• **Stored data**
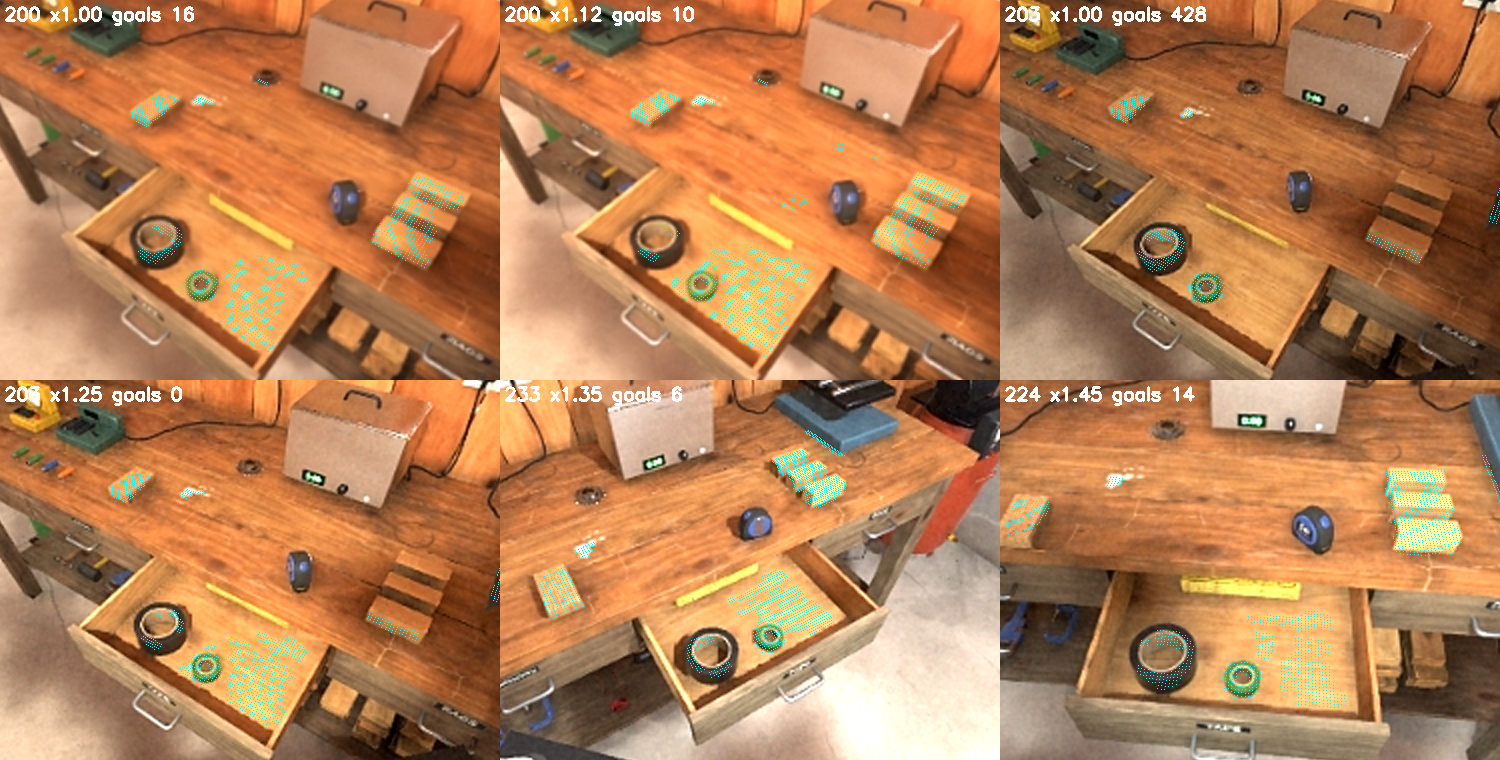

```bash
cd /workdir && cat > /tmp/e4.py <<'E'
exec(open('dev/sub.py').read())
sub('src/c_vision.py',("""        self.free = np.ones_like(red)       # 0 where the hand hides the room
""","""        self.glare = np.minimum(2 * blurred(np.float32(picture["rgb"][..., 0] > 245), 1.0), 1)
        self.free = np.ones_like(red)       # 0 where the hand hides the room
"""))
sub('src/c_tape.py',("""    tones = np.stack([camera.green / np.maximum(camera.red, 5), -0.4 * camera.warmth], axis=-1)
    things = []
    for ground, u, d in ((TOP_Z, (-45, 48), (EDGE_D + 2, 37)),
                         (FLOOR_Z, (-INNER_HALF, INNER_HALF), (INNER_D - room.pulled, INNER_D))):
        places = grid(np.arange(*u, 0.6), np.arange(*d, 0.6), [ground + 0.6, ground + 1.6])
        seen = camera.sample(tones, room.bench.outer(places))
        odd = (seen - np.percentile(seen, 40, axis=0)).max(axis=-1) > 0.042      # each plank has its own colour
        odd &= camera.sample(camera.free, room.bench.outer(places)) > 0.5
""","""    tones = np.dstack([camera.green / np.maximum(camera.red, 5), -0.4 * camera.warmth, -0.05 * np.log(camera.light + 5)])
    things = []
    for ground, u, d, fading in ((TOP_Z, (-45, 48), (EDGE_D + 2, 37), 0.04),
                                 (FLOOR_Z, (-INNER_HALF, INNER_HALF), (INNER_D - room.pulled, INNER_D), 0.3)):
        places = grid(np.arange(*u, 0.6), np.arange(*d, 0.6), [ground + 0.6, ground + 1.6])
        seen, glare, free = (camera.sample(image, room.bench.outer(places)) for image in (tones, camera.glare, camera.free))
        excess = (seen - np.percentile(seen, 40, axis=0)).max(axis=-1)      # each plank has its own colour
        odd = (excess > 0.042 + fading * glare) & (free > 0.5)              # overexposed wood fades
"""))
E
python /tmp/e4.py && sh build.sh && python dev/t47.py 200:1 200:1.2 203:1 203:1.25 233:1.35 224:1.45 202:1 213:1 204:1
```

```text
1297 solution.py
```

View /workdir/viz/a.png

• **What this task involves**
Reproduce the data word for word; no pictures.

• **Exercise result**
```bash
cd /workdir && cat > /tmp/e4.py <<'E'
exec(open('dev/sub.py').read())
sub('src/c_vision.py',("""        self.free = np.ones_like(red)       # 0 where the hand hides the room
""","""        self.glare = np.minimum(2 * blurred(np.float32(picture["rgb"][..., 0] > 245), 1.0), 1)
        self.free = np.ones_like(red)       # 0 where the hand hides the room
"""))
sub('src/c_tape.py',("""    tones = np.stack([camera.green / np.maximum(camera.red, 5), -0.4 * camera.warmth], axis=-1)
    things = []
    for ground, u, d in ((TOP_Z, (-45, 48), (EDGE_D + 2, 37)),
                         (FLOOR_Z, (-INNER_HALF, INNER_HALF), (INNER_D - room.pulled, INNER_D))):
        places = grid(np.arange(*u, 0.6), np.arange(*d, 0.6), [ground + 0.6, ground + 1.6])
        seen = camera.sample(tones, room.bench.outer(places))
        odd = (seen - np.percentile(seen, 40, axis=0)).max(axis=-1) > 0.042      # each plank has its own colour
        odd &= camera.sample(camera.free, room.bench.outer(places)) > 0.5
""","""    tones = np.dstack([camera.green / np.maximum(camera.red, 5), -0.4 * camera.warmth, -0.05 * np.log(camera.light + 5)])
    things = []
    for ground, u, d, fading in ((TOP_Z, (-45, 48), (EDGE_D + 2, 37), 0.04),
                                 (FLOOR_Z, (-INNER_HALF, INNER_HALF), (INNER_D - room.pulled, INNER_D), 0.3)):
        places = grid(np.arange(*u, 0.6), np.arange(*d, 0.6), [ground + 0.6, ground + 1.6])
        seen, glare, free = (camera.sample(image, room.bench.outer(places)) for image in (tones, camera.glare, camera.free))
        excess = (seen - np.percentile(seen, 40, axis=0)).max(axis=-1)      # each plank has its own colour
        odd = (excess > 0.042 + fading * glare) & (free > 0.5)              # overexposed wood fades
"""))
E
python /tmp/e4.py && sh build.sh && python dev/t47.py 200:1 200:1.2 203:1 203:1.25 233:1.35 224:1.45 202:1 213:1 204:1
```

```text
1297 solution.py
```

View /workdir/viz/a.png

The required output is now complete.